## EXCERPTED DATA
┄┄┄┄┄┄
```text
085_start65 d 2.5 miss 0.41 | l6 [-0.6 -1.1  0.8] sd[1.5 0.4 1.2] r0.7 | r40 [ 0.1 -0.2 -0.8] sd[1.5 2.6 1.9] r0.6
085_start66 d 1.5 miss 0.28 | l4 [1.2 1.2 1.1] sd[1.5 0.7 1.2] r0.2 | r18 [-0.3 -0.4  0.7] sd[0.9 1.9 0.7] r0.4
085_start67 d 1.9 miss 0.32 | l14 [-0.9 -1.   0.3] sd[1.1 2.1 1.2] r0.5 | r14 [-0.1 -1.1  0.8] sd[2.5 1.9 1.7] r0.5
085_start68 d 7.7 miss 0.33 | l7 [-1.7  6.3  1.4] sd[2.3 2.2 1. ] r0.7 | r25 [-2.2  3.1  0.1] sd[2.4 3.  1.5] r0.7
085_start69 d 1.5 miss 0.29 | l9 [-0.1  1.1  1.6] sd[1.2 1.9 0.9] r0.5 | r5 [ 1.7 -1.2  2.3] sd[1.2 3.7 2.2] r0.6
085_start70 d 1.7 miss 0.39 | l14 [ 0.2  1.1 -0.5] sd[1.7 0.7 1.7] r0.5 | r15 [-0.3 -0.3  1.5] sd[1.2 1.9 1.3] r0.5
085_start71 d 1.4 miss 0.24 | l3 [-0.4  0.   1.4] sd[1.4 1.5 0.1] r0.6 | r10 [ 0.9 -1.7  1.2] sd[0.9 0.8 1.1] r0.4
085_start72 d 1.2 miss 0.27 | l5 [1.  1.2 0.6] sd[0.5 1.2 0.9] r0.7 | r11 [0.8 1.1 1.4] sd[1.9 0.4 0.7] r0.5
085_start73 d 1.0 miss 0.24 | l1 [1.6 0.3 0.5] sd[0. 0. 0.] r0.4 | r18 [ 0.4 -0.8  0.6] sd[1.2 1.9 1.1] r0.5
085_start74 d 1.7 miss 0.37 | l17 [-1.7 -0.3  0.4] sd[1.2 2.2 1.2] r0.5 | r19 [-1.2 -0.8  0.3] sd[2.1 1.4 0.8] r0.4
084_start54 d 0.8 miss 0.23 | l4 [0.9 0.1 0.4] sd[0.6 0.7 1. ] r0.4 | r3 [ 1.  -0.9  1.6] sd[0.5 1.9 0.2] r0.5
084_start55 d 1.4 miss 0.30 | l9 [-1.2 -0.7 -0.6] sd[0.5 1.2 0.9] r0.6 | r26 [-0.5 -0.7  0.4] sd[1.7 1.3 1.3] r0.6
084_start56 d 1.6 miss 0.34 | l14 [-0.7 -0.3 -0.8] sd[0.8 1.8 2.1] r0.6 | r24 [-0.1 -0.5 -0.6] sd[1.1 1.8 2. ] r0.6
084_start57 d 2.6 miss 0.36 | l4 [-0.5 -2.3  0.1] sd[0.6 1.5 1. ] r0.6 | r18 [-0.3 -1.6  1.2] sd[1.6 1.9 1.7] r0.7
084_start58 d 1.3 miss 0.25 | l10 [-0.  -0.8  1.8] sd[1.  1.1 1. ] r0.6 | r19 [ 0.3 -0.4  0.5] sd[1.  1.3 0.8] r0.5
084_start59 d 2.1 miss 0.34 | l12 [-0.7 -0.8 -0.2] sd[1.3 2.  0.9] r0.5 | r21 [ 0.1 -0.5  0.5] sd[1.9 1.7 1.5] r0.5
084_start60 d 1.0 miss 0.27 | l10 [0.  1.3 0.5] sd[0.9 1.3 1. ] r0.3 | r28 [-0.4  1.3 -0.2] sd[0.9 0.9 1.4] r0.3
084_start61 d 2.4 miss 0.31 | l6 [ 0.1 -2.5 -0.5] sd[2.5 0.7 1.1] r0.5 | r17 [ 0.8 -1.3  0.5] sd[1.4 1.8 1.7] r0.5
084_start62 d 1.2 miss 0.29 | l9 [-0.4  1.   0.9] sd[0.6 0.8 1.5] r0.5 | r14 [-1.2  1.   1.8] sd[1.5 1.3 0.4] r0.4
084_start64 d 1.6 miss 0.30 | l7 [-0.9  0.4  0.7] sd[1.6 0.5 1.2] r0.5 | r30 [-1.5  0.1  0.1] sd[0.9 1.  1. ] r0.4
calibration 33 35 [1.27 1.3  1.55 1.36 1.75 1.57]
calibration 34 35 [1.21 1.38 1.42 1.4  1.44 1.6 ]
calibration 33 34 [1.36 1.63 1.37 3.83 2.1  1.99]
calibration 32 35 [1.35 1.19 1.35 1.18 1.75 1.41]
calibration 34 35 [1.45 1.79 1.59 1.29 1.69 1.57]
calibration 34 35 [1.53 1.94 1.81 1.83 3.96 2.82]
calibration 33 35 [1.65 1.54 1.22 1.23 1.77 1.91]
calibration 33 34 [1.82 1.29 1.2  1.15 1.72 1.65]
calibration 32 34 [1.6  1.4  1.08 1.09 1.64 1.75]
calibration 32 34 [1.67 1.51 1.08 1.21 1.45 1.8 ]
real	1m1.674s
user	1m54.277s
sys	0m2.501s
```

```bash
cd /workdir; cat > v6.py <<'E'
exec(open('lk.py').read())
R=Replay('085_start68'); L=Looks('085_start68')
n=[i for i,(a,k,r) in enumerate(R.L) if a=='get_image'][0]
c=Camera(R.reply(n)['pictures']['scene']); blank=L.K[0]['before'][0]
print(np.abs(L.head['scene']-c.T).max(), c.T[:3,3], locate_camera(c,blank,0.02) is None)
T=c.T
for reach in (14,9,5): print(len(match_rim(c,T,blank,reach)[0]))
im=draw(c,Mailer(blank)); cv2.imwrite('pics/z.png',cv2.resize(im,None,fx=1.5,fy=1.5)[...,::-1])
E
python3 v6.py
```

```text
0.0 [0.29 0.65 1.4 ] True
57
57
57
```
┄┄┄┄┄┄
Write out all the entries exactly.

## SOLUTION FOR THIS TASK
```text
085_start65 d 2.5 miss 0.41 | l6 [-0.6 -1.1  0.8] sd[1.5 0.4 1.2] r0.7 | r40 [ 0.1 -0.2 -0.8] sd[1.5 2.6 1.9] r0.6
085_start66 d 1.5 miss 0.28 | l4 [1.2 1.2 1.1] sd[1.5 0.7 1.2] r0.2 | r18 [-0.3 -0.4  0.7] sd[0.9 1.9 0.7] r0.4
085_start67 d 1.9 miss 0.32 | l14 [-0.9 -1.   0.3] sd[1.1 2.1 1.2] r0.5 | r14 [-0.1 -1.1  0.8] sd[2.5 1.9 1.7] r0.5
085_start68 d 7.7 miss 0.33 | l7 [-1.7  6.3  1.4] sd[2.3 2.2 1. ] r0.7 | r25 [-2.2  3.1  0.1] sd[2.4 3.  1.5] r0.7
085_start69 d 1.5 miss 0.29 | l9 [-0.1  1.1  1.6] sd[1.2 1.9 0.9] r0.5 | r5 [ 1.7 -1.2  2.3] sd[1.2 3.7 2.2] r0.6
085_start70 d 1.7 miss 0.39 | l14 [ 0.2  1.1 -0.5] sd[1.7 0.7 1.7] r0.5 | r15 [-0.3 -0.3  1.5] sd[1.2 1.9 1.3] r0.5
085_start71 d 1.4 miss 0.24 | l3 [-0.4  0.   1.4] sd[1.4 1.5 0.1] r0.6 | r10 [ 0.9 -1.7  1.2] sd[0.9 0.8 1.1] r0.4
085_start72 d 1.2 miss 0.27 | l5 [1.  1.2 0.6] sd[0.5 1.2 0.9] r0.7 | r11 [0.8 1.1 1.4] sd[1.9 0.4 0.7] r0.5
085_start73 d 1.0 miss 0.24 | l1 [1.6 0.3 0.5] sd[0. 0. 0.] r0.4 | r18 [ 0.4 -0.8  0.6] sd[1.2 1.9 1.1] r0.5
085_start74 d 1.7 miss 0.37 | l17 [-1.7 -0.3  0.4] sd[1.2 2.2 1.2] r0.5 | r19 [-1.2 -0.8  0.3] sd[2.1 1.4 0.8] r0.4
084_start54 d 0.8 miss 0.23 | l4 [0.9 0.1 0.4] sd[0.6 0.7 1. ] r0.4 | r3 [ 1.  -0.9  1.6] sd[0.5 1.9 0.2] r0.5
084_start55 d 1.4 miss 0.30 | l9 [-1.2 -0.7 -0.6] sd[0.5 1.2 0.9] r0.6 | r26 [-0.5 -0.7  0.4] sd[1.7 1.3 1.3] r0.6
084_start56 d 1.6 miss 0.34 | l14 [-0.7 -0.3 -0.8] sd[0.8 1.8 2.1] r0.6 | r24 [-0.1 -0.5 -0.6] sd[1.1 1.8 2. ] r0.6
084_start57 d 2.6 miss 0.36 | l4 [-0.5 -2.3  0.1] sd[0.6 1.5 1. ] r0.6 | r18 [-0.3 -1.6  1.2] sd[1.6 1.9 1.7] r0.7
084_start58 d 1.3 miss 0.25 | l10 [-0.  -0.8  1.8] sd[1.  1.1 1. ] r0.6 | r19 [ 0.3 -0.4  0.5] sd[1.  1.3 0.8] r0.5
084_start59 d 2.1 miss 0.34 | l12 [-0.7 -0.8 -0.2] sd[1.3 2.  0.9] r0.5 | r21 [ 0.1 -0.5  0.5] sd[1.9 1.7 1.5] r0.5
084_start60 d 1.0 miss 0.27 | l10 [0.  1.3 0.5] sd[0.9 1.3 1. ] r0.3 | r28 [-0.4  1.3 -0.2] sd[0.9 0.9 1.4] r0.3
084_start61 d 2.4 miss 0.31 | l6 [ 0.1 -2.5 -0.5] sd[2.5 0.7 1.1] r0.5 | r17 [ 0.8 -1.3  0.5] sd[1.4 1.8 1.7] r0.5
084_start62 d 1.2 miss 0.29 | l9 [-0.4  1.   0.9] sd[0.6 0.8 1.5] r0.5 | r14 [-1.2  1.   1.8] sd[1.5 1.3 0.4] r0.4
084_start64 d 1.6 miss 0.30 | l7 [-0.9  0.4  0.7] sd[1.6 0.5 1.2] r0.5 | r30 [-1.5  0.1  0.1] sd[0.9 1.  1. ] r0.4
calibration 33 35 [1.27 1.3  1.55 1.36 1.75 1.57]
calibration 34 35 [1.21 1.38 1.42 1.4  1.44 1.6 ]
calibration 33 34 [1.36 1.63 1.37 3.83 2.1  1.99]
calibration 32 35 [1.35 1.19 1.35 1.18 1.75 1.41]
calibration 34 35 [1.45 1.79 1.59 1.29 1.69 1.57]
calibration 34 35 [1.53 1.94 1.81 1.83 3.96 2.82]
calibration 33 35 [1.65 1.54 1.22 1.23 1.77 1.91]
calibration 33 34 [1.82 1.29 1.2  1.15 1.72 1.65]
calibration 32 34 [1.6  1.4  1.08 1.09 1.64 1.75]
calibration 32 34 [1.67 1.51 1.08 1.21 1.45 1.8 ]
real	1m1.674s
user	1m54.277s
sys	0m2.501s
```

```bash
cd /workdir; cat > v6.py <<'E'
exec(open('lk.py').read())
R=Replay('085_start68'); L=Looks('085_start68')
n=[i for i,(a,k,r) in enumerate(R.L) if a=='get_image'][0]
c=Camera(R.reply(n)['pictures']['scene']); blank=L.K[0]['before'][0]
print(np.abs(L.head['scene']-c.T).max(), c.T[:3,3], locate_camera(c,blank,0.02) is None)
T=c.T
for reach in (14,9,5): print(len(match_rim(c,T,blank,reach)[0]))
im=draw(c,Mailer(blank)); cv2.imwrite('pics/z.png',cv2.resize(im,None,fx=1.5,fy=1.5)[...,::-1])
E
python3 v6.py
```

```text
0.0 [0.29 0.65 1.4 ] True
57
57
57
```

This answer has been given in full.